Amnesty International and the World of International NGOs

Co-Conspirator DB notes the continuing controversy over Amnesty International, with Salman Rushdie now weighing in.

Side note:  Although until I come out with my own longer account of my views of the NGO movement, including the human rights monitors, I tend to avoid saying much about human rights groups, I have written a bit about Amnesty in the past.  A couple of years ago I commented in the Weekly Standard, here, reaping a remarkable amount of hate e-mail.  And then I gave a short book review in the International History Review of Stephen Hopgood’s part-journalism, part-anthropology account of Amnesty from the inside, Keepers of the Flame – a sympathetic-but-somewhat-critical take on the organization in an earlier phase of its internal theological debate over its mandate.  The Hopgood review is written with a deliberately anodyne academic tone; my views are actually affectively stronger than that.  While I think HRW on balance does more good than harm, I can’t say the same about AI, and haven’t thought that for quite a while.

The international NGO question is important, and the attention it receives is far too much from in-the-tank academics besotted with the idea of academic activism.  (Not always.  See, for example, Steve Charnovitz’s fine writing on NGOs and accountability in the American Journal of International Law (I’ll try to find a public link to his outstanding long AJIL piece; meanwhile here’s a comment of mine that references Steve).  But, well, let’s just say that the mean of the literature is not exactly distanced.  I will try to say more about that in responding to a recent review essay by Steve in the most recent AJIL; hold the thought.)  The herd mentality of the good-and-consensus opinion of international elites – global “experts and enthusiasts,” in someone or other’s excellent phrase – has a palpable effect on so many things, from the “settled” science of climate change, to the desirability of a multipolar world in which the United States no longer provides hegemonic public goods, to the lawfulness of targeted killing by the CIA using Predator drones (as the Obama administration, or more likely some Republican successor, will learn to its sorrow).

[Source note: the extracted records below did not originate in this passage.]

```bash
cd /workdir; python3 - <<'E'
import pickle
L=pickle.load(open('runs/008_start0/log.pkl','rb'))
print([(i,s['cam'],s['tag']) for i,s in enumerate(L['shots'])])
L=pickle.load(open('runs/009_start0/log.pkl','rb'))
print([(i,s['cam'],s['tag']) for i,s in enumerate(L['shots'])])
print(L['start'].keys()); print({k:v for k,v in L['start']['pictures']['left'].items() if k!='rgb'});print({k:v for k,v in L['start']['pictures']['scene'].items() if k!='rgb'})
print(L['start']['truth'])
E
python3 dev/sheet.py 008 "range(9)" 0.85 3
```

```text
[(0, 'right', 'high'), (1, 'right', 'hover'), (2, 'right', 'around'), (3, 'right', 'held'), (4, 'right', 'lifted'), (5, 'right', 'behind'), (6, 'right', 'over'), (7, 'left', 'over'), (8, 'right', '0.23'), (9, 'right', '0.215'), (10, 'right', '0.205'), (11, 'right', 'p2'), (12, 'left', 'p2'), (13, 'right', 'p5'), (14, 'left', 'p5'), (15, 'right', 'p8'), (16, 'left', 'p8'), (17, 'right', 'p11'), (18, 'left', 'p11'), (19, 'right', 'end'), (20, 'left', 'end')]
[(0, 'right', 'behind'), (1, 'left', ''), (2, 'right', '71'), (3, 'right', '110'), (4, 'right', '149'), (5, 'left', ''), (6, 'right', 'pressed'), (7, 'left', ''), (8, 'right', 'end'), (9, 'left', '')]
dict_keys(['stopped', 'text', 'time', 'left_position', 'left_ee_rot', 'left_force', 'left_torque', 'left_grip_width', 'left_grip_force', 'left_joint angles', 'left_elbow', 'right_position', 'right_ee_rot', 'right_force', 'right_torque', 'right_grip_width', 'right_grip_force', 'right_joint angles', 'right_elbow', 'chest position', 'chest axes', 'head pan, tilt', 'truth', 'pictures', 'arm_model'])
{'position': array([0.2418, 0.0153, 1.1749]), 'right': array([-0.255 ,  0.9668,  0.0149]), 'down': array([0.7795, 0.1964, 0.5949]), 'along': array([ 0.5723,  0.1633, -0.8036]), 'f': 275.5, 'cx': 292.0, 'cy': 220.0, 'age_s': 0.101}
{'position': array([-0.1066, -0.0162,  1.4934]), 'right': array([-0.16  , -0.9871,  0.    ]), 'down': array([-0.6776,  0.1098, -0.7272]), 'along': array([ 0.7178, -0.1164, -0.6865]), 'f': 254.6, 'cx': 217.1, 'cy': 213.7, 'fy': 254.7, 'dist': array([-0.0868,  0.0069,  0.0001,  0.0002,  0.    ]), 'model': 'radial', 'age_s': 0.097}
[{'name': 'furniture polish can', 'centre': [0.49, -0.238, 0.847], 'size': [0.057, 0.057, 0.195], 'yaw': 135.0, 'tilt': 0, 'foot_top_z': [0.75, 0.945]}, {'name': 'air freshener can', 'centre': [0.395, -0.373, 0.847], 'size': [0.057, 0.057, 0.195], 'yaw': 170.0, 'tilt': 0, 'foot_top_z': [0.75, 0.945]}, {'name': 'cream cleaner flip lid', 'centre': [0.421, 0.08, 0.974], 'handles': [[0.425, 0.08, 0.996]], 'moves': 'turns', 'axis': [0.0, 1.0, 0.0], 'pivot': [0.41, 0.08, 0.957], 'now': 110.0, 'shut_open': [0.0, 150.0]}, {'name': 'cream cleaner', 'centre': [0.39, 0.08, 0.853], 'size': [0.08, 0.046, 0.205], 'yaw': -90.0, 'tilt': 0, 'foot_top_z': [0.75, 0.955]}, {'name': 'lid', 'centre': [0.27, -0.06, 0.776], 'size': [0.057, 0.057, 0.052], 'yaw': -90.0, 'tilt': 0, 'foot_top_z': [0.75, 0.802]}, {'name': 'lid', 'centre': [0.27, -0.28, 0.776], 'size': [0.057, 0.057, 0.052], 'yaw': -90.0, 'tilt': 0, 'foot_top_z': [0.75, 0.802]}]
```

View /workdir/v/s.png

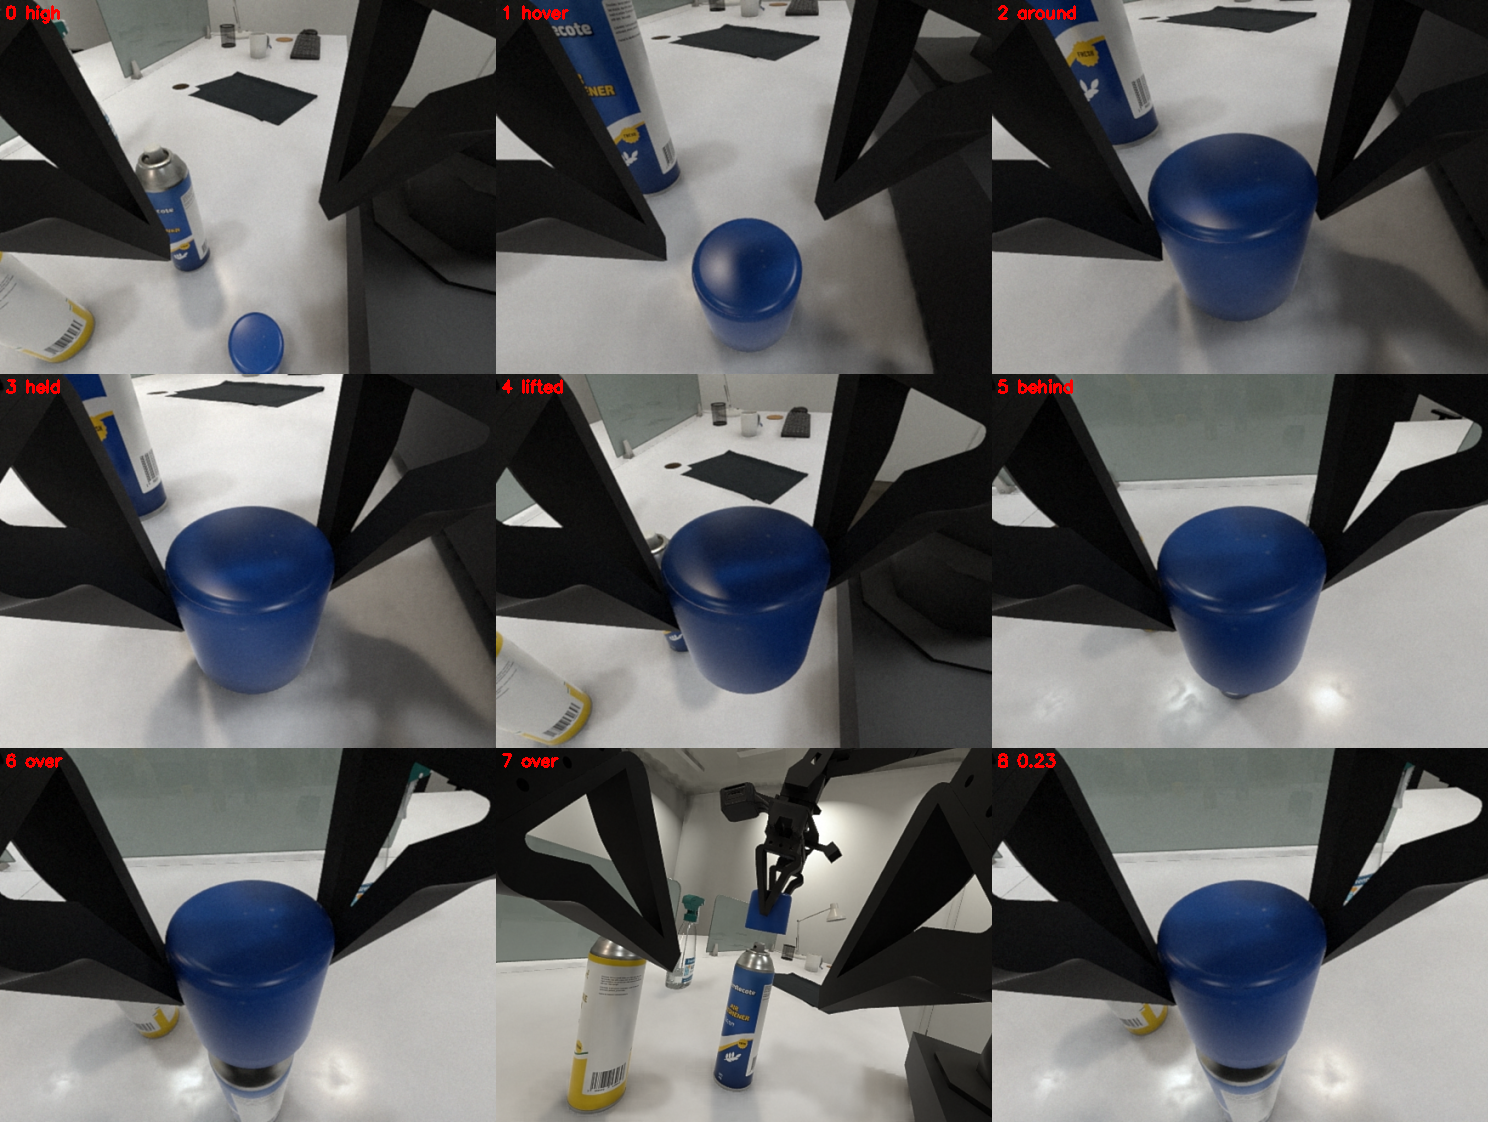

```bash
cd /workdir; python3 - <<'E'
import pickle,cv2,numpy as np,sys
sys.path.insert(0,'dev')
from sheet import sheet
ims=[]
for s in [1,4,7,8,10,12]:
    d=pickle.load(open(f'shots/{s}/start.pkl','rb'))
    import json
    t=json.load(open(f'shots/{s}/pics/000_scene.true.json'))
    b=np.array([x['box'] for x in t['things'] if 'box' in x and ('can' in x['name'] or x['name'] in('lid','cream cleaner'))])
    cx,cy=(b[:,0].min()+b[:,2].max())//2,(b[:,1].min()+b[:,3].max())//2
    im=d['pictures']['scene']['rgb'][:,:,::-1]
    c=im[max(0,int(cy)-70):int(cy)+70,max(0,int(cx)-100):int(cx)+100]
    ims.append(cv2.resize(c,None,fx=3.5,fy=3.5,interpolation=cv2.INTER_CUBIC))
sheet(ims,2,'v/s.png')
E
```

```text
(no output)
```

I come from the international NGO world, and have written about this before – in a short piece for an undergraduate text, and in this longer book chapter appearing in a book on global philanthropy later this year.  The thing that most continues to amaze me is how unwilling US government senior staff, whether career or political, are to take this into account at the outset of a rising movement in the international community – whether landmines, gun control, anti-free-speech, cluster munitions, targeted killing, detention and interrogation and rendition policy, climate change, on and on.  I like some of the advocacy issues, don’t like others.  What astonishes me in either case, however, is how important US government players under any administration simply assume that NGO movements are too … too irrelevant to have an effect, much less control outcomes.  I suppose it is simply the structural shortsightedness built into government, but the myopia costs the USG a lot, especially when it suddenly notices and tries to play catchup.

Since 1990, human rights has occupied a privileged position as the “apex” value in the global system of values reflected not just at the UN, but elsewhere, despite the many arguments over what exactly it is supposed to mean and how.  As a consequence, Amnesty International and Human Rights Watch, as the two lead organizations in the global field, have had outsized influence on international politics.  They, and much of the rest of the global elite, have viewed this as a consequence of the universality of their values.  As I have occasionally suggested on this blog (and here in these pieces on the UN and international security, as well as in my forthcoming book on US -UN relations), universal those values might be (though their meaning as asserted by AI and HRW is not beyond contestation) the ability to give them effect in the world since 1990s has depended almost entirely on US hegemony.

Be careful what you wish for when you wish for American decline.  American decline would almost certainly entail the decline of those universal values and, along with them, the human monitors whose universal claims are unlikely to thrive under a multipolarity championed by, for example, China.  (Perhaps the most depressing phenomenon in all this, however, is the Obama administration’s embrace of ideological decline in advance of any historically materialist (what we Marxists like to call “objective”) reason to do so.  I refer particularly to the entirely unnecessary group hug of the demotion of free speech by the US at the UN Human Rights Council.)